L’incision est faite par ponction directe de la face antérieure, au bistouri,
à lame fine puis agrandie, aux ciseaux de part et d’autre, avec hémostase
de la tranche par coagulation douce (fig 2, 3). La mise en place de fils
tracteurs avant ou après l’incision semble inutile et peut favoriser une
fuite biliaire sur une paroi fine. La décision de réaliser une anastomose
biliodigestive étant prise, pour une anastomose latérale la
cholédochotomie est limitée à l’hémicirconférence antérieure de la voie
biliaire en fonction de son calibre.
Cholédochoduodénostomie
Technique habituelle
C’est une anastomose latérolatérale (fig 6, 7).
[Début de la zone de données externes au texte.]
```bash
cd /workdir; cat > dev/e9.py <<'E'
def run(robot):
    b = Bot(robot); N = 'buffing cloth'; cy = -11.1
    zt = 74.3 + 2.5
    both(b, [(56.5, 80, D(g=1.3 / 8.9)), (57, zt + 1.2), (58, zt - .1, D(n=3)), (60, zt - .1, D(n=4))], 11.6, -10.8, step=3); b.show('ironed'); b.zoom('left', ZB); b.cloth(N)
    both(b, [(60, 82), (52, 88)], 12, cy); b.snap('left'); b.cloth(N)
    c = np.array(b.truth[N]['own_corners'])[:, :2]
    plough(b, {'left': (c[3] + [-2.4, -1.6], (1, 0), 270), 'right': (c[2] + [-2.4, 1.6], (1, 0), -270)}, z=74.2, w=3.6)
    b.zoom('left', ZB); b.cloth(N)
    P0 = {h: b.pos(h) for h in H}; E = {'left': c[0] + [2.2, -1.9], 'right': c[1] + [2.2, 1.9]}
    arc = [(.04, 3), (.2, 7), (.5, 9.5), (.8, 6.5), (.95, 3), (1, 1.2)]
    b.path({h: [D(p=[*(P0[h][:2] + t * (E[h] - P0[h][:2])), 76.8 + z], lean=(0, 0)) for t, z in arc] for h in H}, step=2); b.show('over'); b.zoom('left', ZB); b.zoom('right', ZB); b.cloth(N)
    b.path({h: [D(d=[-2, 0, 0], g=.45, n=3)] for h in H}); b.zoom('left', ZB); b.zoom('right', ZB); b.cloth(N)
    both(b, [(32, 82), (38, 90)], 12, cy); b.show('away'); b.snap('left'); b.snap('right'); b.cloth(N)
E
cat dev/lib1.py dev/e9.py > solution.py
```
Le site de la
duodénotomie est choisi en faisant monter la première portion du
duodénum jusqu’au contact de la cholédochotomie.
Le décollement duodénopancréatique partiel facilite toujours cette
manœuvre. Le site habituel est sur la face antérosupérieure du genu
superius. L’incision duodénale est longitudinale, parallèle à la
cholédochotomie. La longueur est adaptée à celle de la bouche biliaire.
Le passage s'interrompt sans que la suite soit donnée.